End‐of‐Life Care in Black and White: Race Matters for Medical Care of Dying Patients and their Families

Abstract

Objectives: To compare the end‐of‐life medical care experienced by African‐American and white decedents and their families. Design: Cross‐sectional, retrospective survey with weighted results based on a two‐stage probability sampling design. Setting: Hospitals, nursing homes, and home‐based medical services across the United States. Participants: Surrogates (N=1,447; primarily family members) for decedents from 22 states. Measurements: Validated end‐of‐life care outcomes concerning symptom management, decision‐making, informing and supporting families, individualized care, coordination, service utilization, and financial impact. Results: Family members of African‐American decedents were less likely than those of white decedents to rate the care received as excellent or very good (odds ratio (OR)=0.4). They were more likely to report absent (OR=2.4) or problematic (OR=1.9) physician communication, concerns with being informed (OR=2.5), and concerns with family support (OR=2.6). Family members of African Americans were less likely than those of whites to report that the decedent had treatment wishes (OR=0.3) or written advance care planning documents (OR=0.4).
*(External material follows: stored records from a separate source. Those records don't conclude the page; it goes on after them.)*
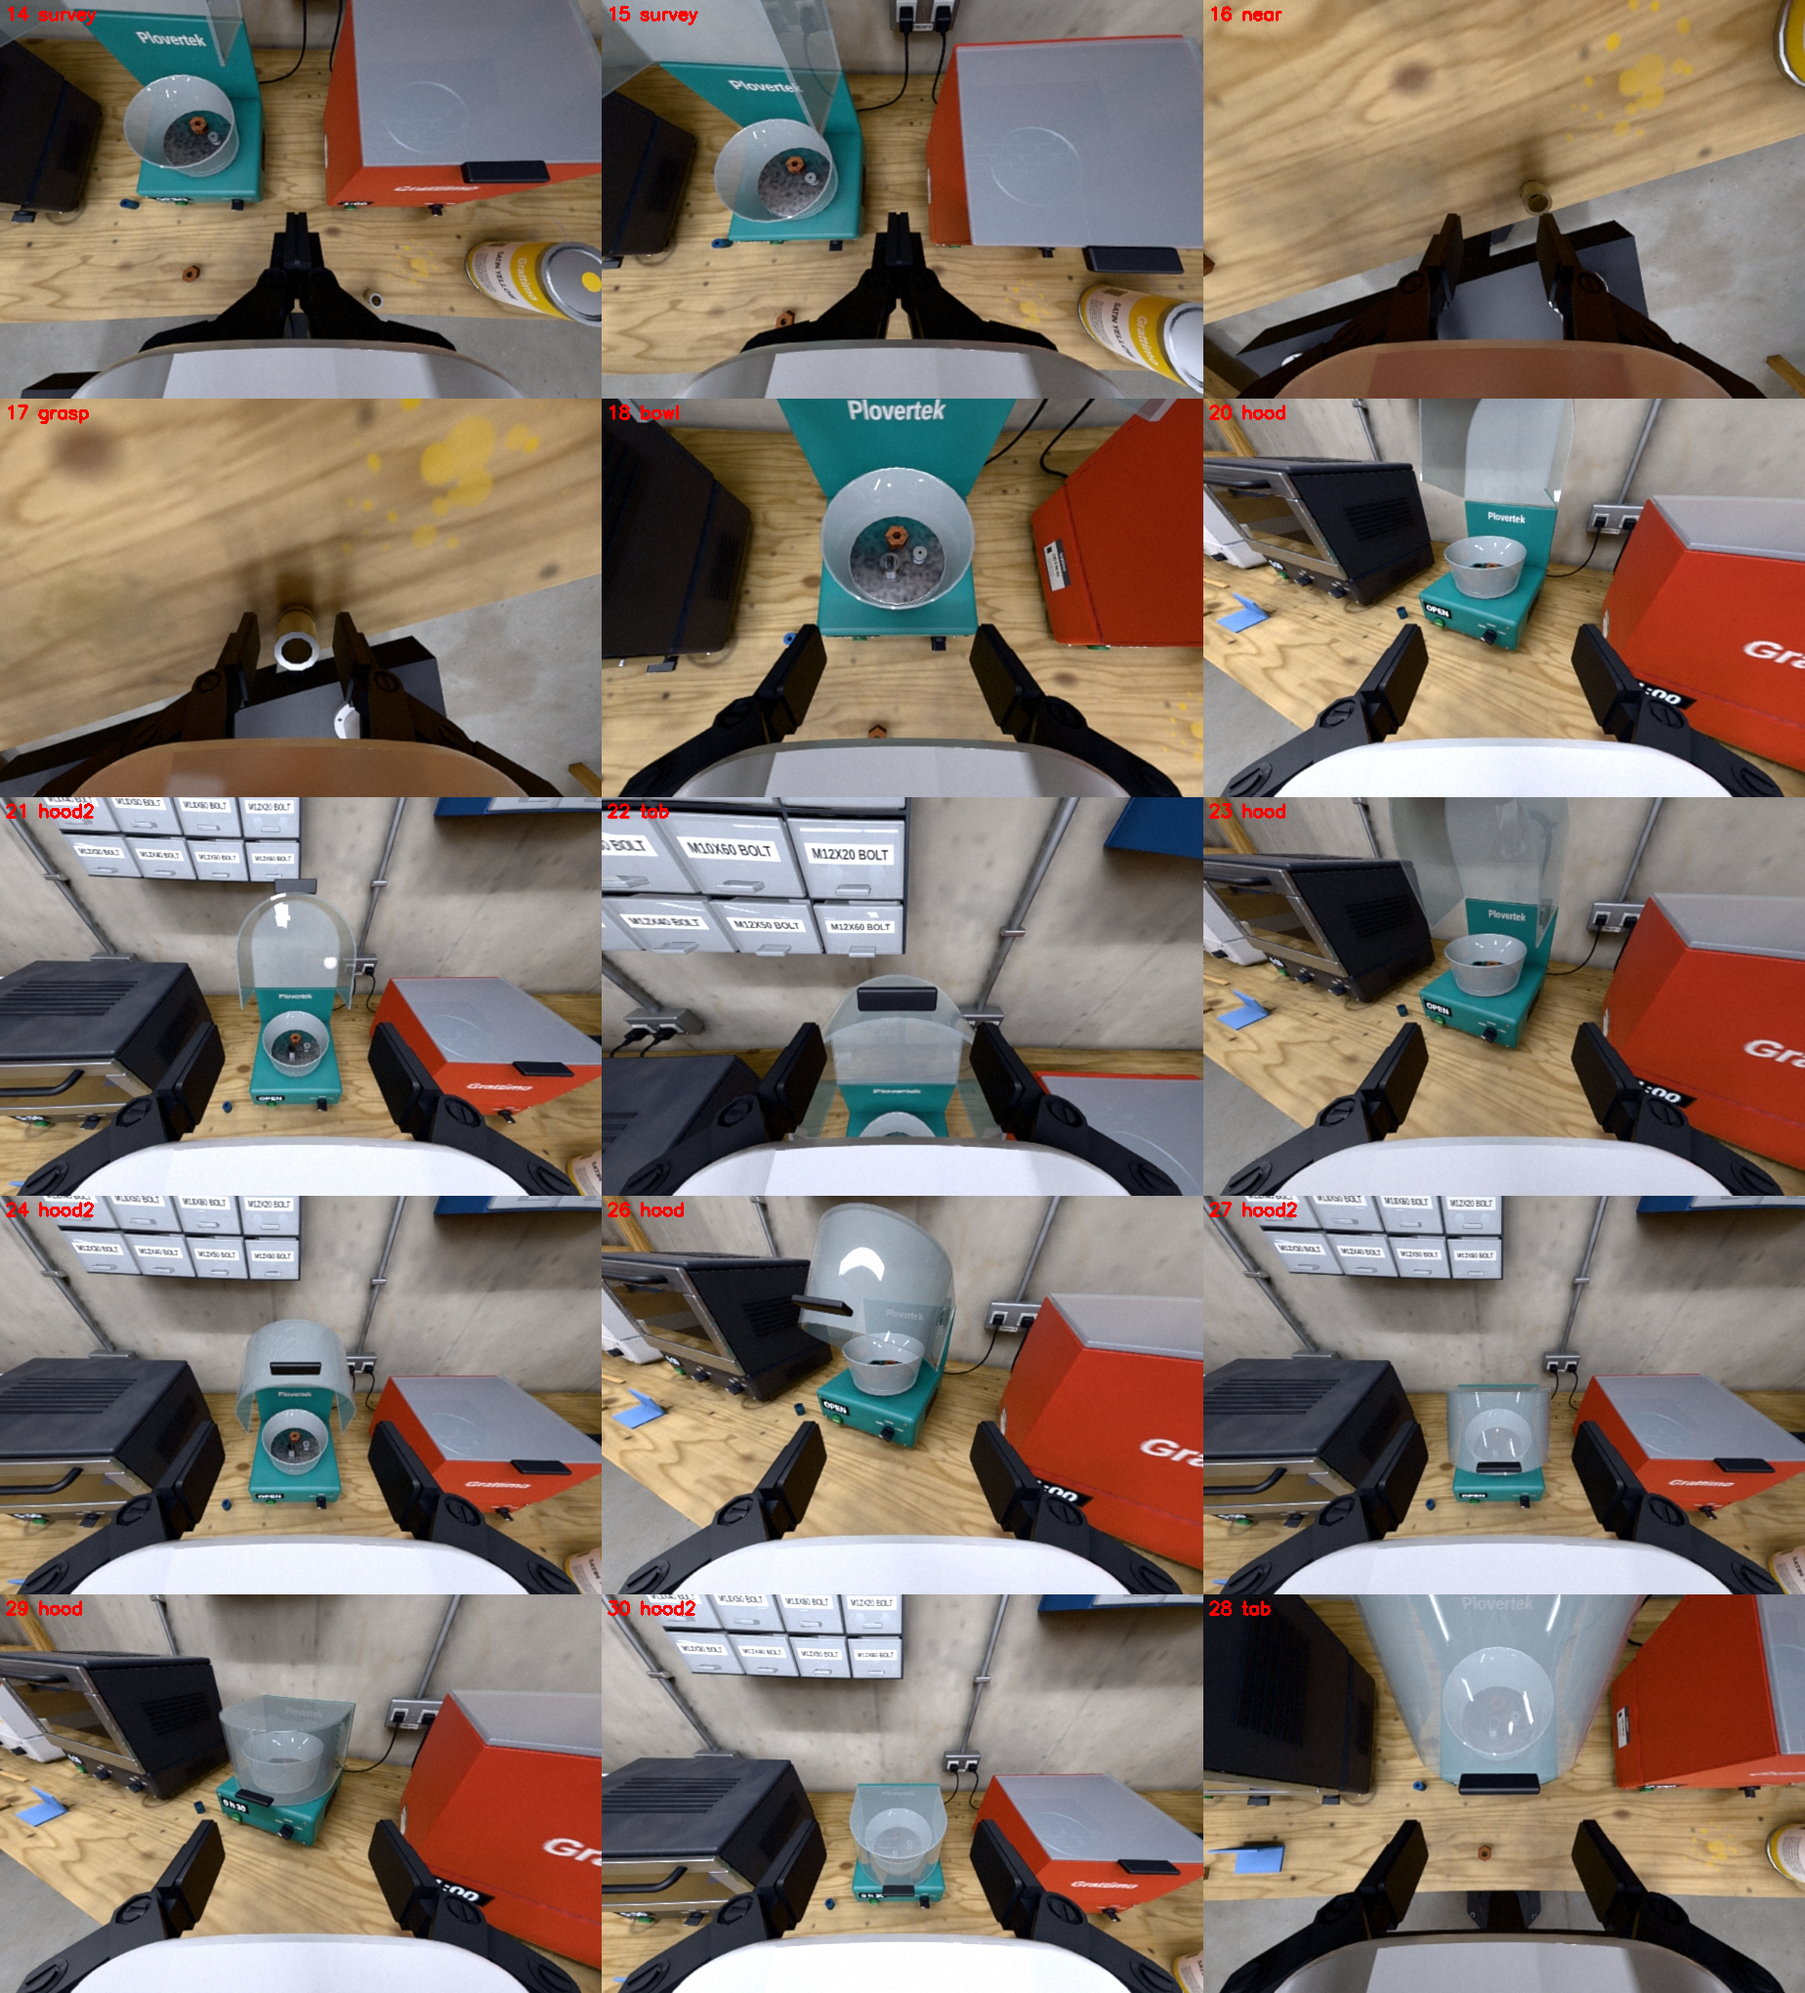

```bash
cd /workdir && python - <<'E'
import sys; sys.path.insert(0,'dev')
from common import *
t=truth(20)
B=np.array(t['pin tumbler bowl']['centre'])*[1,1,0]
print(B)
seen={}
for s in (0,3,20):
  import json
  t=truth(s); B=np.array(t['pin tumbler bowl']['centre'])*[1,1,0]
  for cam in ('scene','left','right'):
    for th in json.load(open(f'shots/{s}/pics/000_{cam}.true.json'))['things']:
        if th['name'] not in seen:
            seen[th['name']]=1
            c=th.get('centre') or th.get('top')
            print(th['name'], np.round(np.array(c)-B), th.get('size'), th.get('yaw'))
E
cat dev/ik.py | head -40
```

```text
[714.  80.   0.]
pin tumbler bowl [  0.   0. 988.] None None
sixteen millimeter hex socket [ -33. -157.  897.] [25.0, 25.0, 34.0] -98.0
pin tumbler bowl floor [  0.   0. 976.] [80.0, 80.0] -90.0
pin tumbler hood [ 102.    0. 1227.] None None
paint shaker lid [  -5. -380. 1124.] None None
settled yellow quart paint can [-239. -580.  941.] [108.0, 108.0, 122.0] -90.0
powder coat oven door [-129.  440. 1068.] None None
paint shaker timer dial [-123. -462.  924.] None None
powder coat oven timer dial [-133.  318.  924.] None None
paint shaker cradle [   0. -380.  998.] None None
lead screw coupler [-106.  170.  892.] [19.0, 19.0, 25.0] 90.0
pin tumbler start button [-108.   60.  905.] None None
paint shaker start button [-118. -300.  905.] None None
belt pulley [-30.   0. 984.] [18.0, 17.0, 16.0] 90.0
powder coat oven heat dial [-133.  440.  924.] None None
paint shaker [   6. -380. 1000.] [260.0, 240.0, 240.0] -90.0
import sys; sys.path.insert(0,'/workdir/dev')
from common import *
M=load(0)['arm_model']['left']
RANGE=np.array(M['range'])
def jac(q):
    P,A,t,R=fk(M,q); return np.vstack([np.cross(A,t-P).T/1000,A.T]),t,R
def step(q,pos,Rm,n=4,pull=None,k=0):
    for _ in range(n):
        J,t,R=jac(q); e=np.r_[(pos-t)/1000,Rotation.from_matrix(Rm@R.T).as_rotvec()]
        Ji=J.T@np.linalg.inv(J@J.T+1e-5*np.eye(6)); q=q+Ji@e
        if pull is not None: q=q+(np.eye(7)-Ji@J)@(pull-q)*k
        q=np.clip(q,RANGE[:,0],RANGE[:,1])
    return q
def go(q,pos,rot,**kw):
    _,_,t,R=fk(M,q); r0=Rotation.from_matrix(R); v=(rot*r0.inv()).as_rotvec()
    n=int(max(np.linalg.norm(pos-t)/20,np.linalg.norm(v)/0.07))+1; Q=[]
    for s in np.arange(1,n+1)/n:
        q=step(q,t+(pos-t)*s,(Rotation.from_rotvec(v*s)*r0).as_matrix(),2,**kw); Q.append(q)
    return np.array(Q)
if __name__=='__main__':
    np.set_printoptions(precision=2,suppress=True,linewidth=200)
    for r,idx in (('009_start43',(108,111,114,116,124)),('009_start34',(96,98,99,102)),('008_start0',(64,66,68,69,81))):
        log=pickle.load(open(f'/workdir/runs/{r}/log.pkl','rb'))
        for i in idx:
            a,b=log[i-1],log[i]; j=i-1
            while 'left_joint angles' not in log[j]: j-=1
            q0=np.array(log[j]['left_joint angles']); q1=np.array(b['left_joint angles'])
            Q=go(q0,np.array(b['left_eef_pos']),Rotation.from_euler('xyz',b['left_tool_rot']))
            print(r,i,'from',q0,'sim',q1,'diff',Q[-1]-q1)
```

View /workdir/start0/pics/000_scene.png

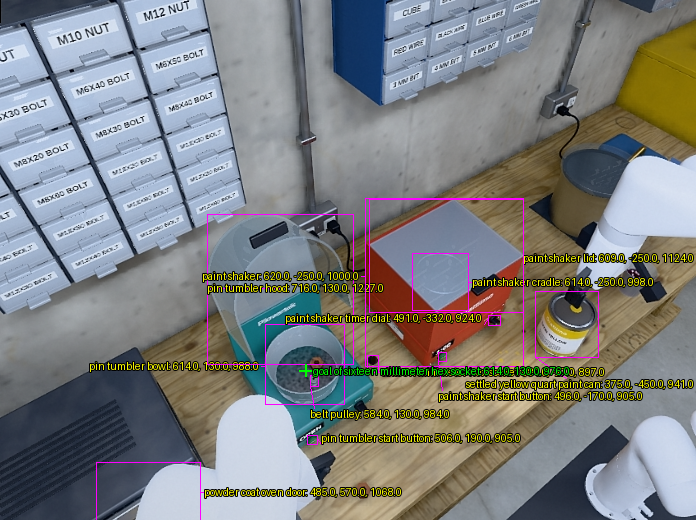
These differences persist when limiting the sample to respondents whose expectations for life‐sustaining treatments matched treatments received. Family members of African‐American decedents also were more likely to report financial hardship due to savings depletion (OR=2.1) or difficulty paying for care (OR=2.0) and that family/friends (OR=2.0) or home health workers (OR=1.9) provided home care. Conclusion: This national study brings evidence that racial disparities persist into end‐of‐life care, particularly regarding communication and family needs. Results also suggest different home care patterns and levels of financial impact.